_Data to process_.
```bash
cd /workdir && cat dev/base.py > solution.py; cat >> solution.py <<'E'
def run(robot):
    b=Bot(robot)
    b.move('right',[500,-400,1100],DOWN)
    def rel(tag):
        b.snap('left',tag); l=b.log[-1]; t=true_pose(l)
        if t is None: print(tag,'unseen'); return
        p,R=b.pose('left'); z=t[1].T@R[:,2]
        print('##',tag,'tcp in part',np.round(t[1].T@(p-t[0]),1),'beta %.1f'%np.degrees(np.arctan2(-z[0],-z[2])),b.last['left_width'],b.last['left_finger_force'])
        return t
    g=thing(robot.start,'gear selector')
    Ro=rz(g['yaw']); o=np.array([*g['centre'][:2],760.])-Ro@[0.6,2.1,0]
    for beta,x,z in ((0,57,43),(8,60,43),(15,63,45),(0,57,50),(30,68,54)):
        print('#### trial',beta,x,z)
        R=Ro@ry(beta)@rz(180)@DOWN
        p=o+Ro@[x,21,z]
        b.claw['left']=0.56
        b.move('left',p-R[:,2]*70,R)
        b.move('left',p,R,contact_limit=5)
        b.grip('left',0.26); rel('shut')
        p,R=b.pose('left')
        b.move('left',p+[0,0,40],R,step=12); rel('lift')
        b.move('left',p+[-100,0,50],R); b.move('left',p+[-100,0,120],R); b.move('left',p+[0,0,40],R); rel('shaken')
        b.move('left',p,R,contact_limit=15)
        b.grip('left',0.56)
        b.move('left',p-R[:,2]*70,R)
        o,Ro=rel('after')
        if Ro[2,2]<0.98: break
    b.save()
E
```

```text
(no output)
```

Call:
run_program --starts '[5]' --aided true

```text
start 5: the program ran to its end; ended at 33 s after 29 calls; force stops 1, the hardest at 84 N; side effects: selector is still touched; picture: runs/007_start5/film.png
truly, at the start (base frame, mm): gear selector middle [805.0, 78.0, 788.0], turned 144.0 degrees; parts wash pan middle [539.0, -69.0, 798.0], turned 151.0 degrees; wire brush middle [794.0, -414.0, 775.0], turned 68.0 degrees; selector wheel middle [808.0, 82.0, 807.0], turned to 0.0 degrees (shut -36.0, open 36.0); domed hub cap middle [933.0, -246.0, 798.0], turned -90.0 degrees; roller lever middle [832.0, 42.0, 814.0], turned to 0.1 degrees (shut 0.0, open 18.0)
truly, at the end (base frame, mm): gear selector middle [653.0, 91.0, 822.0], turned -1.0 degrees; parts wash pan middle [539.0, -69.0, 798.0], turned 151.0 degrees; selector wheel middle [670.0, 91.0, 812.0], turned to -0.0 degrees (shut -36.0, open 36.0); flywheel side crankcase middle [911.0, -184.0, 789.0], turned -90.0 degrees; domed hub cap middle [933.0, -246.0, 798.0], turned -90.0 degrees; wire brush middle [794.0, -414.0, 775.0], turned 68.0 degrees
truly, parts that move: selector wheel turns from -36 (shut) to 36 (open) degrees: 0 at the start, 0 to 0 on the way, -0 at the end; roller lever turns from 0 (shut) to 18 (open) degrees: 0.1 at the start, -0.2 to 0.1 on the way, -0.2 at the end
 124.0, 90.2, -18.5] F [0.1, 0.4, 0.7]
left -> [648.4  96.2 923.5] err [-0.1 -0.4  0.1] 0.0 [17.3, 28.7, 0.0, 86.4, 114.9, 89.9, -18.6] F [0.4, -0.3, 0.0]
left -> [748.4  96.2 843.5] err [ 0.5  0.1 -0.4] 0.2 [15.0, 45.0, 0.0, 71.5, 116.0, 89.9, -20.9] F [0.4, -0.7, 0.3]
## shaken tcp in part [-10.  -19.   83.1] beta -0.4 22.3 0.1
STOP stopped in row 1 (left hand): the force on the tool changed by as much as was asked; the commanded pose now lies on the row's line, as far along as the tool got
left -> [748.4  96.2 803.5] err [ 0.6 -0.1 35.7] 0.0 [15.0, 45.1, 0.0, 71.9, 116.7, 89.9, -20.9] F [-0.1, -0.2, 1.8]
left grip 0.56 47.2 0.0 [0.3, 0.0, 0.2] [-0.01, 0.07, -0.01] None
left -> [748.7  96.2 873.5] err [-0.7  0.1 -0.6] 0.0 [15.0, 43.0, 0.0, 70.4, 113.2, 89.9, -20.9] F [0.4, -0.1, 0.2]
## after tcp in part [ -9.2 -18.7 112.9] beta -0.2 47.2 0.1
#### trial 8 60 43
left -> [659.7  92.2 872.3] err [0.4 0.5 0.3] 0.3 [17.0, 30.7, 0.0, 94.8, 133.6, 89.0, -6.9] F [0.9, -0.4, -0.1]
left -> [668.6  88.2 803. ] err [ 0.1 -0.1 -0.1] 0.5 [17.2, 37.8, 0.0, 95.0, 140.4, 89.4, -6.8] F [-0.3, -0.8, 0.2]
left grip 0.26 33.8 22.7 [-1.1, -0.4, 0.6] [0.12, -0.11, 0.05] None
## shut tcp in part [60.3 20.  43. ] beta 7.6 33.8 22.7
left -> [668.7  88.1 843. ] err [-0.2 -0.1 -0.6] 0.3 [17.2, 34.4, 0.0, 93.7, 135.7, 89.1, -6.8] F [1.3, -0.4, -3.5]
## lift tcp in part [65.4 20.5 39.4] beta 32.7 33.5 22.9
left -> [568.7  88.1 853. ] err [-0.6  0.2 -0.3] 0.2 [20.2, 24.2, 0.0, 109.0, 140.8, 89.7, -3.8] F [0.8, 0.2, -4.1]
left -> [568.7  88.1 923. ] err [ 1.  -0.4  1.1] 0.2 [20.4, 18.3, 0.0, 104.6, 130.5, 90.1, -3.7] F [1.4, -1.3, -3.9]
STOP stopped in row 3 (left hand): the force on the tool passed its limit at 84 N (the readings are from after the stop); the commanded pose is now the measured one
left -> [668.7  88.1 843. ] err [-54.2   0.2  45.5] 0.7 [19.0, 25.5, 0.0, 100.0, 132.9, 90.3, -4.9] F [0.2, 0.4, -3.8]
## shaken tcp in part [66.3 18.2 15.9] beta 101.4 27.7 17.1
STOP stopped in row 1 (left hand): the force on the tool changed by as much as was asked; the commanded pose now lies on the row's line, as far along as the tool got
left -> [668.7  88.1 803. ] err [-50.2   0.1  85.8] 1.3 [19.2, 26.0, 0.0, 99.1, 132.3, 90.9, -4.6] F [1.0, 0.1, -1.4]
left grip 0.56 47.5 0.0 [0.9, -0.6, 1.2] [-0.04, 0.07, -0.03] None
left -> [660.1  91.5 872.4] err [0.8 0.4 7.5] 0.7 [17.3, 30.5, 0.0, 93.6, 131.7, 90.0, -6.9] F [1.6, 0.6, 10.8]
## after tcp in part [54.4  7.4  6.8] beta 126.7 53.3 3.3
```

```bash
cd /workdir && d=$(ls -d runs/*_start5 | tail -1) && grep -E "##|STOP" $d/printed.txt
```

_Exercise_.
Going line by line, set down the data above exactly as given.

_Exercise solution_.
```bash
cd /workdir && cat dev/base.py > solution.py; cat >> solution.py <<'E'
def run(robot):
    b=Bot(robot)
    b.move('right',[500,-400,1100],DOWN)
    def rel(tag):
        b.snap('left',tag); l=b.log[-1]; t=true_pose(l)
        if t is None: print(tag,'unseen'); return
        p,R=b.pose('left'); z=t[1].T@R[:,2]
        print('##',tag,'tcp in part',np.round(t[1].T@(p-t[0]),1),'beta %.1f'%np.degrees(np.arctan2(-z[0],-z[2])),b.last['left_width'],b.last['left_finger_force'])
        return t
    g=thing(robot.start,'gear selector')
    Ro=rz(g['yaw']); o=np.array([*g['centre'][:2],760.])-Ro@[0.6,2.1,0]
    for beta,x,z in ((0,57,43),(8,60,43),(15,63,45),(0,57,50),(30,68,54)):
        print('#### trial',beta,x,z)
        R=Ro@ry(beta)@rz(180)@DOWN
        p=o+Ro@[x,21,z]
        b.claw['left']=0.56
        b.move('left',p-R[:,2]*70,R)
        b.move('left',p,R,contact_limit=5)
        b.grip('left',0.26); rel('shut')
        p,R=b.pose('left')
        b.move('left',p+[0,0,40],R,step=12); rel('lift')
        b.move('left',p+[-100,0,50],R); b.move('left',p+[-100,0,120],R); b.move('left',p+[0,0,40],R); rel('shaken')
        b.move('left',p,R,contact_limit=15)
        b.grip('left',0.56)
        b.move('left',p-R[:,2]*70,R)
        o,Ro=rel('after')
        if Ro[2,2]<0.98: break
    b.save()
E
```

```text
(no output)
```

Call:
run_program --starts '[5]' --aided true

```text
start 5: the program ran to its end; ended at 33 s after 29 calls; force stops 1, the hardest at 84 N; side effects: selector is still touched; picture: runs/007_start5/film.png
truly, at the start (base frame, mm): gear selector middle [805.0, 78.0, 788.0], turned 144.0 degrees; parts wash pan middle [539.0, -69.0, 798.0], turned 151.0 degrees; wire brush middle [794.0, -414.0, 775.0], turned 68.0 degrees; selector wheel middle [808.0, 82.0, 807.0], turned to 0.0 degrees (shut -36.0, open 36.0); domed hub cap middle [933.0, -246.0, 798.0], turned -90.0 degrees; roller lever middle [832.0, 42.0, 814.0], turned to 0.1 degrees (shut 0.0, open 18.0)
truly, at the end (base frame, mm): gear selector middle [653.0, 91.0, 822.0], turned -1.0 degrees; parts wash pan middle [539.0, -69.0, 798.0], turned 151.0 degrees; selector wheel middle [670.0, 91.0, 812.0], turned to -0.0 degrees (shut -36.0, open 36.0); flywheel side crankcase middle [911.0, -184.0, 789.0], turned -90.0 degrees; domed hub cap middle [933.0, -246.0, 798.0], turned -90.0 degrees; wire brush middle [794.0, -414.0, 775.0], turned 68.0 degrees
truly, parts that move: selector wheel turns from -36 (shut) to 36 (open) degrees: 0 at the start, 0 to 0 on the way, -0 at the end; roller lever turns from 0 (shut) to 18 (open) degrees: 0.1 at the start, -0.2 to 0.1 on the way, -0.2 at the end
 124.0, 90.2, -18.5] F [0.1, 0.4, 0.7]
left -> [648.4  96.2 923.5] err [-0.1 -0.4  0.1] 0.0 [17.3, 28.7, 0.0, 86.4, 114.9, 89.9, -18.6] F [0.4, -0.3, 0.0]
left -> [748.4  96.2 843.5] err [ 0.5  0.1 -0.4] 0.2 [15.0, 45.0, 0.0, 71.5, 116.0, 89.9, -20.9] F [0.4, -0.7, 0.3]
## shaken tcp in part [-10.  -19.   83.1] beta -0.4 22.3 0.1
STOP stopped in row 1 (left hand): the force on the tool changed by as much as was asked; the commanded pose now lies on the row's line, as far along as the tool got
left -> [748.4  96.2 803.5] err [ 0.6 -0.1 35.7] 0.0 [15.0, 45.1, 0.0, 71.9, 116.7, 89.9, -20.9] F [-0.1, -0.2, 1.8]
left grip 0.56 47.2 0.0 [0.3, 0.0, 0.2] [-0.01, 0.07, -0.01] None
left -> [748.7  96.2 873.5] err [-0.7  0.1 -0.6] 0.0 [15.0, 43.0, 0.0, 70.4, 113.2, 89.9, -20.9] F [0.4, -0.1, 0.2]
## after tcp in part [ -9.2 -18.7 112.9] beta -0.2 47.2 0.1
#### trial 8 60 43
left -> [659.7  92.2 872.3] err [0.4 0.5 0.3] 0.3 [17.0, 30.7, 0.0, 94.8, 133.6, 89.0, -6.9] F [0.9, -0.4, -0.1]
left -> [668.6  88.2 803. ] err [ 0.1 -0.1 -0.1] 0.5 [17.2, 37.8, 0.0, 95.0, 140.4, 89.4, -6.8] F [-0.3, -0.8, 0.2]
left grip 0.26 33.8 22.7 [-1.1, -0.4, 0.6] [0.12, -0.11, 0.05] None
## shut tcp in part [60.3 20.  43. ] beta 7.6 33.8 22.7
left -> [668.7  88.1 843. ] err [-0.2 -0.1 -0.6] 0.3 [17.2, 34.4, 0.0, 93.7, 135.7, 89.1, -6.8] F [1.3, -0.4, -3.5]
## lift tcp in part [65.4 20.5 39.4] beta 32.7 33.5 22.9
left -> [568.7  88.1 853. ] err [-0.6  0.2 -0.3] 0.2 [20.2, 24.2, 0.0, 109.0, 140.8, 89.7, -3.8] F [0.8, 0.2, -4.1]
left -> [568.7  88.1 923. ] err [ 1.  -0.4  1.1] 0.2 [20.4, 18.3, 0.0, 104.6, 130.5, 90.1, -3.7] F [1.4, -1.3, -3.9]
STOP stopped in row 3 (left hand): the force on the tool passed its limit at 84 N (the readings are from after the stop); the commanded pose is now the measured one
left -> [668.7  88.1 843. ] err [-54.2   0.2  45.5] 0.7 [19.0, 25.5, 0.0, 100.0, 132.9, 90.3, -4.9] F [0.2, 0.4, -3.8]
## shaken tcp in part [66.3 18.2 15.9] beta 101.4 27.7 17.1
STOP stopped in row 1 (left hand): the force on the tool changed by as much as was asked; the commanded pose now lies on the row's line, as far along as the tool got
left -> [668.7  88.1 803. ] err [-50.2   0.1  85.8] 1.3 [19.2, 26.0, 0.0, 99.1, 132.3, 90.9, -4.6] F [1.0, 0.1, -1.4]
left grip 0.56 47.5 0.0 [0.9, -0.6, 1.2] [-0.04, 0.07, -0.03] None
left -> [660.1  91.5 872.4] err [0.8 0.4 7.5] 0.7 [17.3, 30.5, 0.0, 93.6, 131.7, 90.0, -6.9] F [1.6, 0.6, 10.8]
## after tcp in part [54.4  7.4  6.8] beta 126.7 53.3 3.3
```

```bash
cd /workdir && d=$(ls -d runs/*_start5 | tail -1) && grep -E "##|STOP" $d/printed.txt
```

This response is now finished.